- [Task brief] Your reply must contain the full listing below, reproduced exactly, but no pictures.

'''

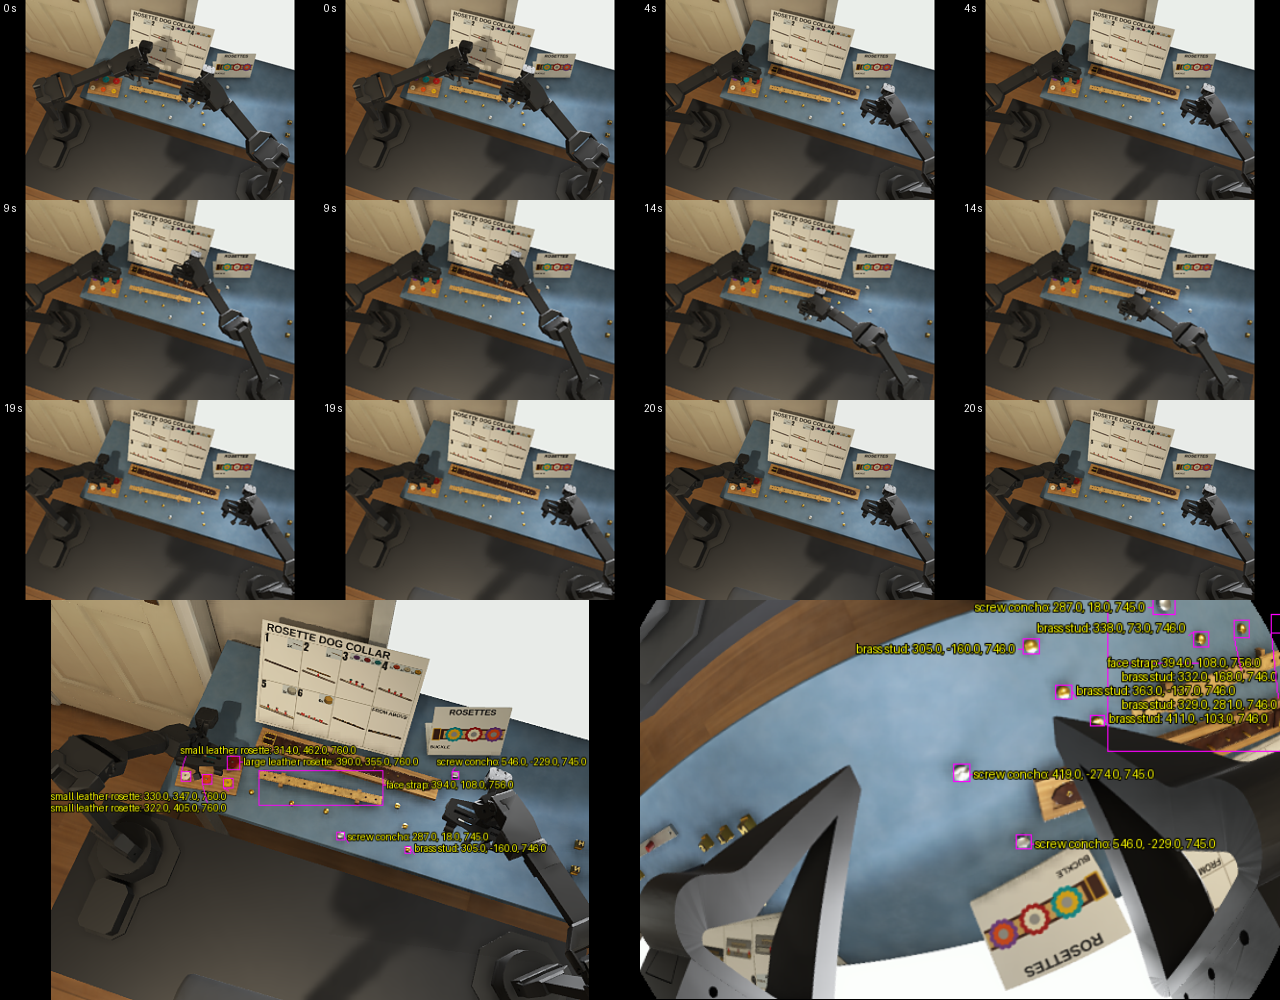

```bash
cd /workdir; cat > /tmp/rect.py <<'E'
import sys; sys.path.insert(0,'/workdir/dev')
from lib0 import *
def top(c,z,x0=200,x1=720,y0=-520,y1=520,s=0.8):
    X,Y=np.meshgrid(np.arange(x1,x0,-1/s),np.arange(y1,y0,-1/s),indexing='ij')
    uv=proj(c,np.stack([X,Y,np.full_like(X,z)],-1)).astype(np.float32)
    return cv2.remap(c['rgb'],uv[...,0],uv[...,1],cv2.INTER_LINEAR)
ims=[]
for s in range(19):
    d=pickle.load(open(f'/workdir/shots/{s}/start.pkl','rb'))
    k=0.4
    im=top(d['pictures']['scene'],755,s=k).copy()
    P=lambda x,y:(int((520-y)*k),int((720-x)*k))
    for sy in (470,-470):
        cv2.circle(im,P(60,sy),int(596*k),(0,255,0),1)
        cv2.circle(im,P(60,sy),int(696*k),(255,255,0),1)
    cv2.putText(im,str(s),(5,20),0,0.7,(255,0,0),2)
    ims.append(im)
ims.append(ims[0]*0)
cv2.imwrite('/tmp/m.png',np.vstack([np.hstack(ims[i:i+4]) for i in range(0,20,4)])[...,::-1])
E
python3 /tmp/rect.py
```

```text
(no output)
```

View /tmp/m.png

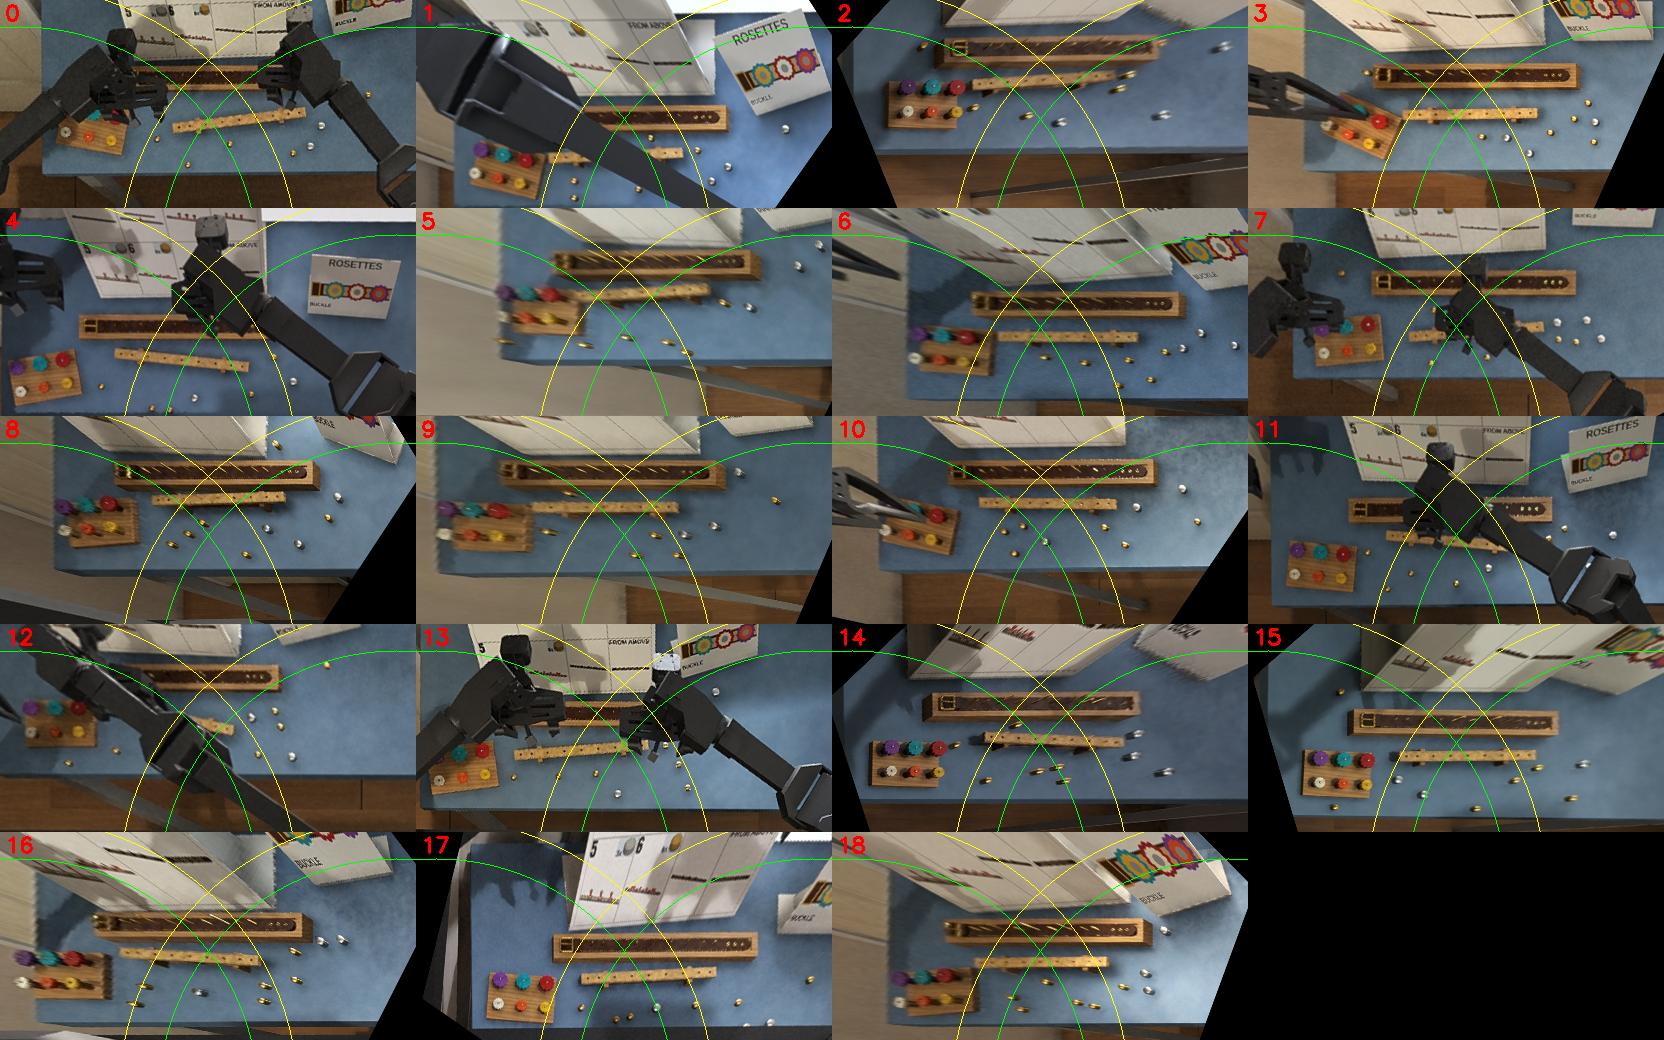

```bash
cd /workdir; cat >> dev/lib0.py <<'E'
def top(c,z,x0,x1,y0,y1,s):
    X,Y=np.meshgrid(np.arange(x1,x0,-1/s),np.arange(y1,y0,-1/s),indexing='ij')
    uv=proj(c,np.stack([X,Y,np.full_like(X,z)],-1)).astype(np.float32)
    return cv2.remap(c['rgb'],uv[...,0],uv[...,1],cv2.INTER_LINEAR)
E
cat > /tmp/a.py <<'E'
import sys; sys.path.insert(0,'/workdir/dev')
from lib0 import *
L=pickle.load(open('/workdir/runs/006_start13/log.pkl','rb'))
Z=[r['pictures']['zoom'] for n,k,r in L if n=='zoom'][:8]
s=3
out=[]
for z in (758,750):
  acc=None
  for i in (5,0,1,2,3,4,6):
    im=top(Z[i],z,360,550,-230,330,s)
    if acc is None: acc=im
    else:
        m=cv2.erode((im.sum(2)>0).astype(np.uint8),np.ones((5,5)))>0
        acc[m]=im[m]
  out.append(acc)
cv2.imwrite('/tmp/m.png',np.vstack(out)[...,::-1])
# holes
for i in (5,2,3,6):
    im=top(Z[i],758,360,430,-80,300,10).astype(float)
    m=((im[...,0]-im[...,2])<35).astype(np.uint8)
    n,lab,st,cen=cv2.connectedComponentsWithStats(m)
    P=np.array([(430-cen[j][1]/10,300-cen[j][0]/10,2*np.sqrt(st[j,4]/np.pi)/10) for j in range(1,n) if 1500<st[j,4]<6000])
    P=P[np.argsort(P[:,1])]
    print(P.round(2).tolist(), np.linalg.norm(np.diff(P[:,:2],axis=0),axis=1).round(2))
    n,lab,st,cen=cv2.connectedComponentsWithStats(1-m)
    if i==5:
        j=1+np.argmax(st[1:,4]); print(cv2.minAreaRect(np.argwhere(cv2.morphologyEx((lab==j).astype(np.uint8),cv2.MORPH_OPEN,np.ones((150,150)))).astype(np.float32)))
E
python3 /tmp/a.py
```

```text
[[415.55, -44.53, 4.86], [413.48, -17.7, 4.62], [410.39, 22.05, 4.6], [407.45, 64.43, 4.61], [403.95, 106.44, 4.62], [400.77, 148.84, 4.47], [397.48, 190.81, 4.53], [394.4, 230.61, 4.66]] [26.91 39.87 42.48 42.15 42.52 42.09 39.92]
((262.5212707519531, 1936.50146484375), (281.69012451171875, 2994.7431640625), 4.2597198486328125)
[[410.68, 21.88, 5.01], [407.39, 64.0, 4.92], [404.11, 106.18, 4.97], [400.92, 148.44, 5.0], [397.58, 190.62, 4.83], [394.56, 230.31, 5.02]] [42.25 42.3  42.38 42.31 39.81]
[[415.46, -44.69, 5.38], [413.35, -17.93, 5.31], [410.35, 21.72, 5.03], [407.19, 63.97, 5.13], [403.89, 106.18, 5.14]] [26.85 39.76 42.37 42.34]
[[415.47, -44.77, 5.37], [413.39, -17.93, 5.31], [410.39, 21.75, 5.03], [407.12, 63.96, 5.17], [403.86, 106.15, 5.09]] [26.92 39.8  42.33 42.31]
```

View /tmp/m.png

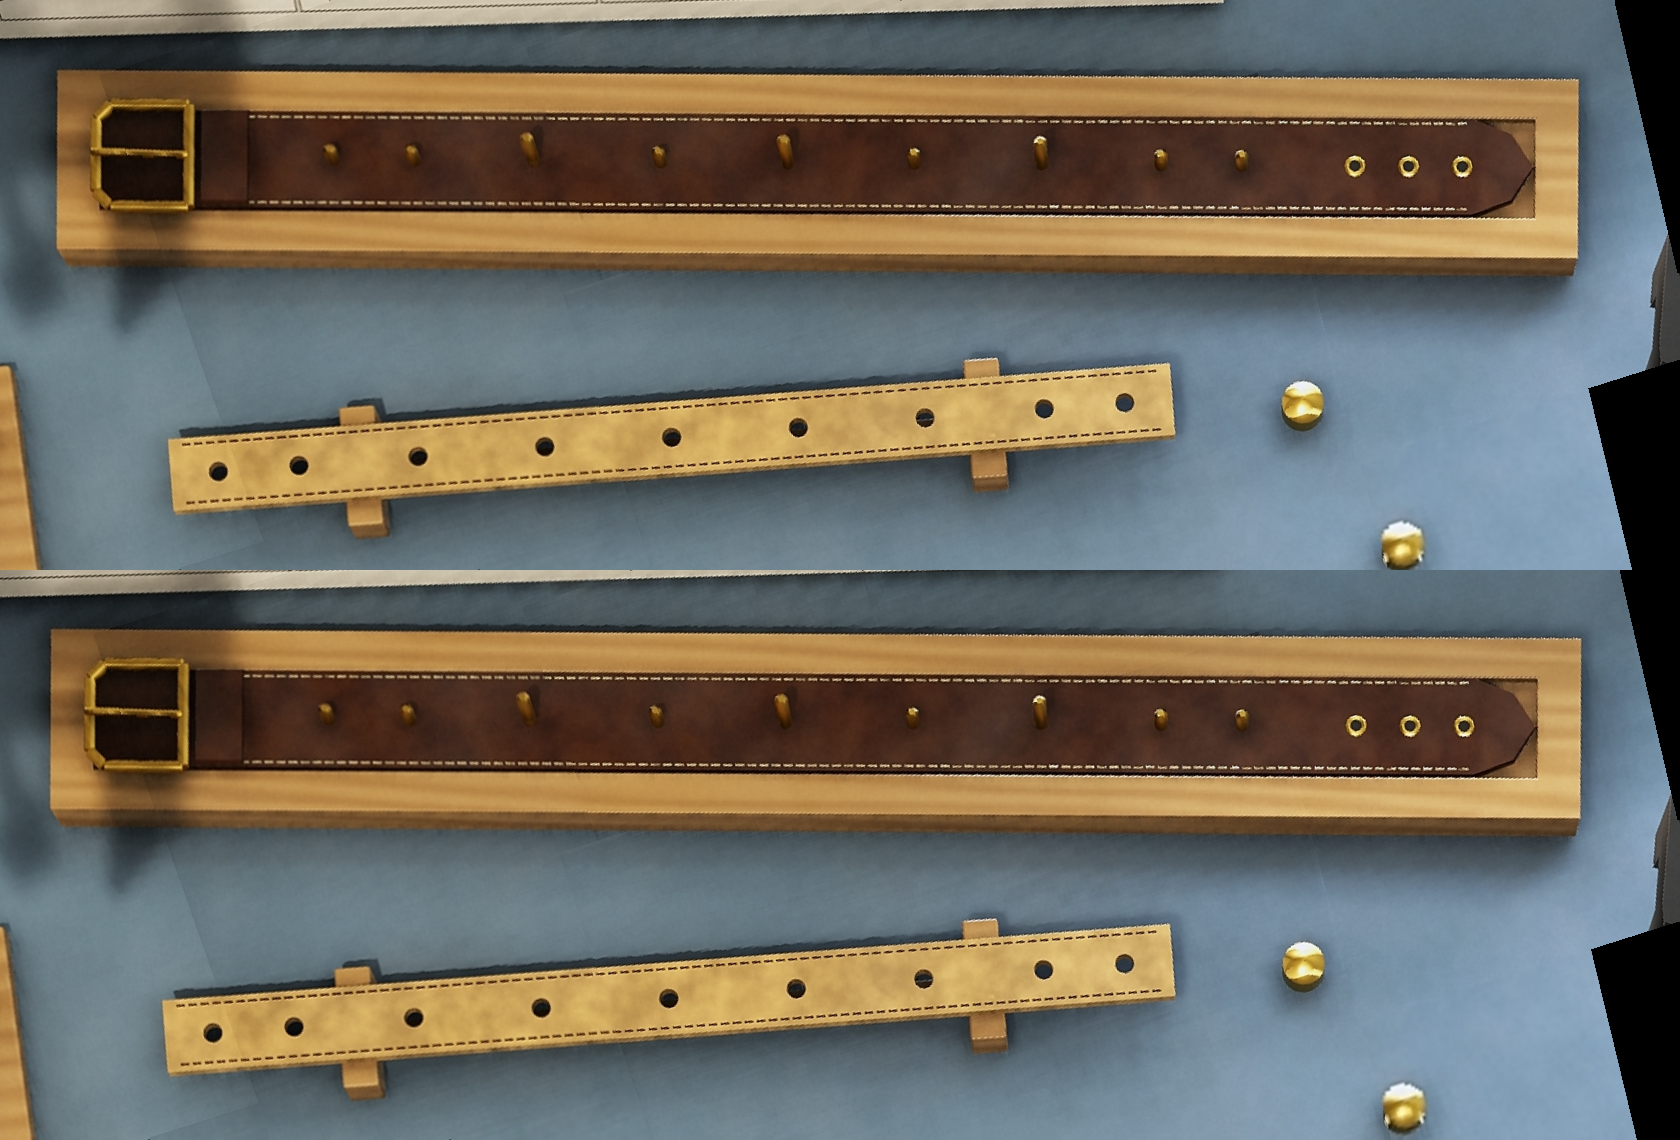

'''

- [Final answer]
```bash
cd /workdir; cat > /tmp/rect.py <<'E'
import sys; sys.path.insert(0,'/workdir/dev')
from lib0 import *
def top(c,z,x0=200,x1=720,y0=-520,y1=520,s=0.8):
    X,Y=np.meshgrid(np.arange(x1,x0,-1/s),np.arange(y1,y0,-1/s),indexing='ij')
    uv=proj(c,np.stack([X,Y,np.full_like(X,z)],-1)).astype(np.float32)
    return cv2.remap(c['rgb'],uv[...,0],uv[...,1],cv2.INTER_LINEAR)
ims=[]
for s in range(19):
    d=pickle.load(open(f'/workdir/shots/{s}/start.pkl','rb'))
    k=0.4
    im=top(d['pictures']['scene'],755,s=k).copy()
    P=lambda x,y:(int((520-y)*k),int((720-x)*k))
    for sy in (470,-470):
        cv2.circle(im,P(60,sy),int(596*k),(0,255,0),1)
        cv2.circle(im,P(60,sy),int(696*k),(255,255,0),1)
    cv2.putText(im,str(s),(5,20),0,0.7,(255,0,0),2)
    ims.append(im)
ims.append(ims[0]*0)
cv2.imwrite('/tmp/m.png',np.vstack([np.hstack(ims[i:i+4]) for i in range(0,20,4)])[...,::-1])
E
python3 /tmp/rect.py
```

```text
(no output)
```

View /tmp/m.png


```bash
cd /workdir; cat >> dev/lib0.py <<'E'
def top(c,z,x0,x1,y0,y1,s):
    X,Y=np.meshgrid(np.arange(x1,x0,-1/s),np.arange(y1,y0,-1/s),indexing='ij')
    uv=proj(c,np.stack([X,Y,np.full_like(X,z)],-1)).astype(np.float32)
    return cv2.remap(c['rgb'],uv[...,0],uv[...,1],cv2.INTER_LINEAR)
E
cat > /tmp/a.py <<'E'
import sys; sys.path.insert(0,'/workdir/dev')
from lib0 import *
L=pickle.load(open('/workdir/runs/006_start13/log.pkl','rb'))
Z=[r['pictures']['zoom'] for n,k,r in L if n=='zoom'][:8]
s=3
out=[]
for z in (758,750):
  acc=None
  for i in (5,0,1,2,3,4,6):
    im=top(Z[i],z,360,550,-230,330,s)
    if acc is None: acc=im
    else:
        m=cv2.erode((im.sum(2)>0).astype(np.uint8),np.ones((5,5)))>0
        acc[m]=im[m]
  out.append(acc)
cv2.imwrite('/tmp/m.png',np.vstack(out)[...,::-1])
# holes
for i in (5,2,3,6):
    im=top(Z[i],758,360,430,-80,300,10).astype(float)
    m=((im[...,0]-im[...,2])<35).astype(np.uint8)
    n,lab,st,cen=cv2.connectedComponentsWithStats(m)
    P=np.array([(430-cen[j][1]/10,300-cen[j][0]/10,2*np.sqrt(st[j,4]/np.pi)/10) for j in range(1,n) if 1500<st[j,4]<6000])
    P=P[np.argsort(P[:,1])]
    print(P.round(2).tolist(), np.linalg.norm(np.diff(P[:,:2],axis=0),axis=1).round(2))
    n,lab,st,cen=cv2.connectedComponentsWithStats(1-m)
    if i==5:
        j=1+np.argmax(st[1:,4]); print(cv2.minAreaRect(np.argwhere(cv2.morphologyEx((lab==j).astype(np.uint8),cv2.MORPH_OPEN,np.ones((150,150)))).astype(np.float32)))
E
python3 /tmp/a.py
```

```text
[[415.55, -44.53, 4.86], [413.48, -17.7, 4.62], [410.39, 22.05, 4.6], [407.45, 64.43, 4.61], [403.95, 106.44, 4.62], [400.77, 148.84, 4.47], [397.48, 190.81, 4.53], [394.4, 230.61, 4.66]] [26.91 39.87 42.48 42.15 42.52 42.09 39.92]
((262.5212707519531, 1936.50146484375), (281.69012451171875, 2994.7431640625), 4.2597198486328125)
[[410.68, 21.88, 5.01], [407.39, 64.0, 4.92], [404.11, 106.18, 4.97], [400.92, 148.44, 5.0], [397.58, 190.62, 4.83], [394.56, 230.31, 5.02]] [42.25 42.3  42.38 42.31 39.81]
[[415.46, -44.69, 5.38], [413.35, -17.93, 5.31], [410.35, 21.72, 5.03], [407.19, 63.97, 5.13], [403.89, 106.18, 5.14]] [26.85 39.76 42.37 42.34]
[[415.47, -44.77, 5.37], [413.39, -17.93, 5.31], [410.39, 21.75, 5.03], [407.12, 63.96, 5.17], [403.86, 106.15, 5.09]] [26.92 39.8  42.33 42.31]
```

View /tmp/m.png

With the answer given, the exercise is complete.